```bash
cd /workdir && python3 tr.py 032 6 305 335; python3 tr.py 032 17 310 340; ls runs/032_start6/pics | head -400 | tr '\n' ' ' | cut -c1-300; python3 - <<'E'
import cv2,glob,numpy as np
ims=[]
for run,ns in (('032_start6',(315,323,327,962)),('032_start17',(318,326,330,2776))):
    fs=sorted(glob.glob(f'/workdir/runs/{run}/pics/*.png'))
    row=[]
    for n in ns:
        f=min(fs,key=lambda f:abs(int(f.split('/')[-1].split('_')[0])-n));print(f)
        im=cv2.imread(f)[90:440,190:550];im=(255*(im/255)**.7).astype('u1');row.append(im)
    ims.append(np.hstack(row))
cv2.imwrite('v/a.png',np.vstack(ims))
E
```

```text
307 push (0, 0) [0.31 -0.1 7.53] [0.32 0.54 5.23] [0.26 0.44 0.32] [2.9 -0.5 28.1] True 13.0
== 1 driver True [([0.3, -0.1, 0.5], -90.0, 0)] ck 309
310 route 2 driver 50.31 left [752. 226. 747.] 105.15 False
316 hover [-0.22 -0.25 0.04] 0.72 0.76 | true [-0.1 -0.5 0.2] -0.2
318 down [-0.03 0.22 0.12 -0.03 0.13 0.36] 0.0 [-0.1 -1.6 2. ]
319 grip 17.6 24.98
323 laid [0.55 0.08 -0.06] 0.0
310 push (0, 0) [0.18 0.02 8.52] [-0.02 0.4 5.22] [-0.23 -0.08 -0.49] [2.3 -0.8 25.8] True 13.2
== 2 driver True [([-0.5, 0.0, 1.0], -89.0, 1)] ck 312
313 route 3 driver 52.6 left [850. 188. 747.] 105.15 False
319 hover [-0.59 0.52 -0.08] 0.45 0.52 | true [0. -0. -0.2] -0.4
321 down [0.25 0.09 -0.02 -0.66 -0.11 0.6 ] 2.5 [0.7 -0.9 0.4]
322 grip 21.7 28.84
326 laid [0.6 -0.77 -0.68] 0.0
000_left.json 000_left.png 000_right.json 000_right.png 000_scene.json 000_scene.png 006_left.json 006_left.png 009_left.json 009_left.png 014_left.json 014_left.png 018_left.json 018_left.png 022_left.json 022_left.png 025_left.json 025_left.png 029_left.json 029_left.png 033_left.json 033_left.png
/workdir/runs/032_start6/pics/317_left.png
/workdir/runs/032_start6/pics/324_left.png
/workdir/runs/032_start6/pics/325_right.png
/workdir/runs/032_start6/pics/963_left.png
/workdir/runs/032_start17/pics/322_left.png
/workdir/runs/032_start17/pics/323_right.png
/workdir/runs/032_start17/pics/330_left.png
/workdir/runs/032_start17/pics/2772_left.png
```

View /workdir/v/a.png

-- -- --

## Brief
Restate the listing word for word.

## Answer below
```bash
cd /workdir && python3 tr.py 032 6 305 335; python3 tr.py 032 17 310 340; ls runs/032_start6/pics | head -400 | tr '\n' ' ' | cut -c1-300; python3 - <<'E'
import cv2,glob,numpy as np
ims=[]
for run,ns in (('032_start6',(315,323,327,962)),('032_start17',(318,326,330,2776))):
    fs=sorted(glob.glob(f'/workdir/runs/{run}/pics/*.png'))
    row=[]
    for n in ns:
        f=min(fs,key=lambda f:abs(int(f.split('/')[-1].split('_')[0])-n));print(f)
        im=cv2.imread(f)[90:440,190:550];im=(255*(im/255)**.7).astype('u1');row.append(im)
    ims.append(np.hstack(row))
cv2.imwrite('v/a.png',np.vstack(ims))
E
```

```text
307 push (0, 0) [0.31 -0.1 7.53] [0.32 0.54 5.23] [0.26 0.44 0.32] [2.9 -0.5 28.1] True 13.0
== 1 driver True [([0.3, -0.1, 0.5], -90.0, 0)] ck 309
310 route 2 driver 50.31 left [752. 226. 747.] 105.15 False
316 hover [-0.22 -0.25 0.04] 0.72 0.76 | true [-0.1 -0.5 0.2] -0.2
318 down [-0.03 0.22 0.12 -0.03 0.13 0.36] 0.0 [-0.1 -1.6 2. ]
319 grip 17.6 24.98
323 laid [0.55 0.08 -0.06] 0.0
310 push (0, 0) [0.18 0.02 8.52] [-0.02 0.4 5.22] [-0.23 -0.08 -0.49] [2.3 -0.8 25.8] True 13.2
== 2 driver True [([-0.5, 0.0, 1.0], -89.0, 1)] ck 312
313 route 3 driver 52.6 left [850. 188. 747.] 105.15 False
319 hover [-0.59 0.52 -0.08] 0.45 0.52 | true [0. -0. -0.2] -0.4
321 down [0.25 0.09 -0.02 -0.66 -0.11 0.6 ] 2.5 [0.7 -0.9 0.4]
322 grip 21.7 28.84
326 laid [0.6 -0.77 -0.68] 0.0
000_left.json 000_left.png 000_right.json 000_right.png 000_scene.json 000_scene.png 006_left.json 006_left.png 009_left.json 009_left.png 014_left.json 014_left.png 018_left.json 018_left.png 022_left.json 022_left.png 025_left.json 025_left.png 029_left.json 029_left.png 033_left.json 033_left.png
/workdir/runs/032_start6/pics/317_left.png
/workdir/runs/032_start6/pics/324_left.png
/workdir/runs/032_start6/pics/325_right.png
/workdir/runs/032_start6/pics/963_left.png
/workdir/runs/032_start17/pics/322_left.png
/workdir/runs/032_start17/pics/323_right.png
/workdir/runs/032_start17/pics/330_left.png
/workdir/runs/032_start17/pics/2772_left.png
```

View /workdir/v/a.png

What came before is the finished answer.